Listing of the Day
Location: Duxford, England
Price: £1.5 million (US$1.93 million)
Among the many interesting people to have lived in the historic Pynes House in Duxford was Norman de Bruyne, the glue tycoon who also designed the Ladybird monoplane in the 1930s. His wife, Elma, was a cellist and you can still see a recess in the sitting room floor that held her cello.
Their daughter, Anne de Bruyne, and her husband, Peter Fluck, lived in the adjacent Pynes Cottage for many years. Fluck was one of the creators of the TV show “Spitting Image,” and it’s believed he designed the British satirical puppet show—hugely popular in the late 1980s and early ’90s—from the cottage.

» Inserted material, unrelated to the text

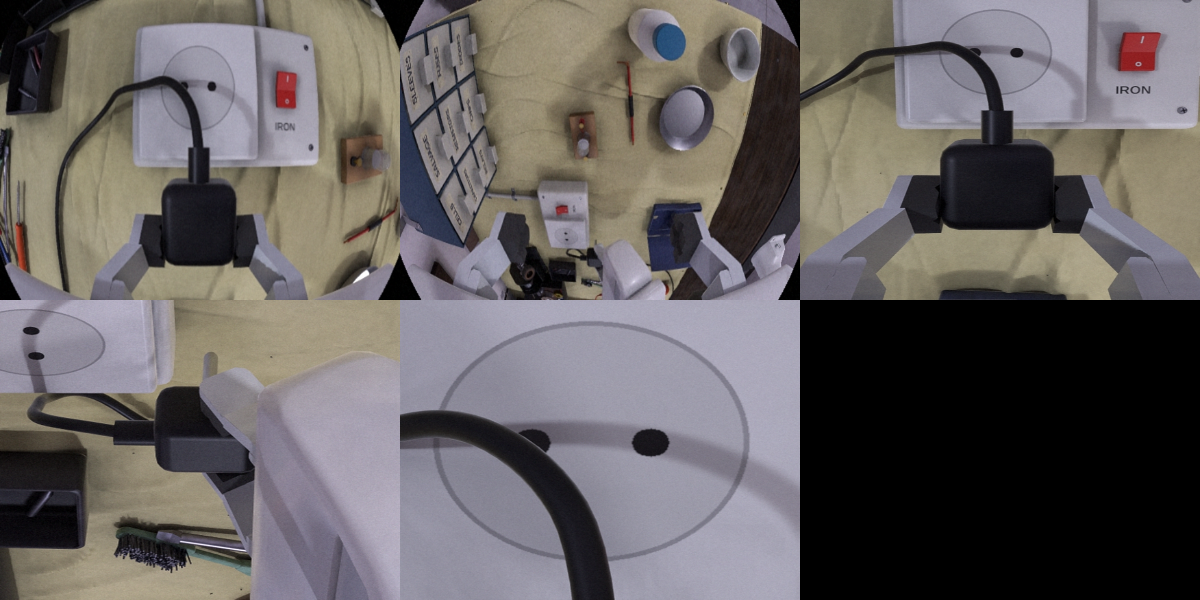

The current owners bought Pynes House in 2005 and carried out a full refurbishment.
“The house is truly immaculate,” said Cheffins director Richard Freshwater, who is handling the current sale. “What’s so nice about the house is that it has a modern kitchen and bathrooms that are very much in keeping with the house.”
“It’s a really nice detached Georgian house, which has really nice period features such as high ceilings and open fireplaces,” Mr. Freshwater said.
Other historic details include molded corner cornices, the entrance portico around the front door and the windows, he said.
“It’s a very commutable house” to London or good for someone who can work from home because of the home office space created by the current owners, he said.
The two-bedroom Pynes Cottage is on a separate lot and available for £325,000 (US$417,000).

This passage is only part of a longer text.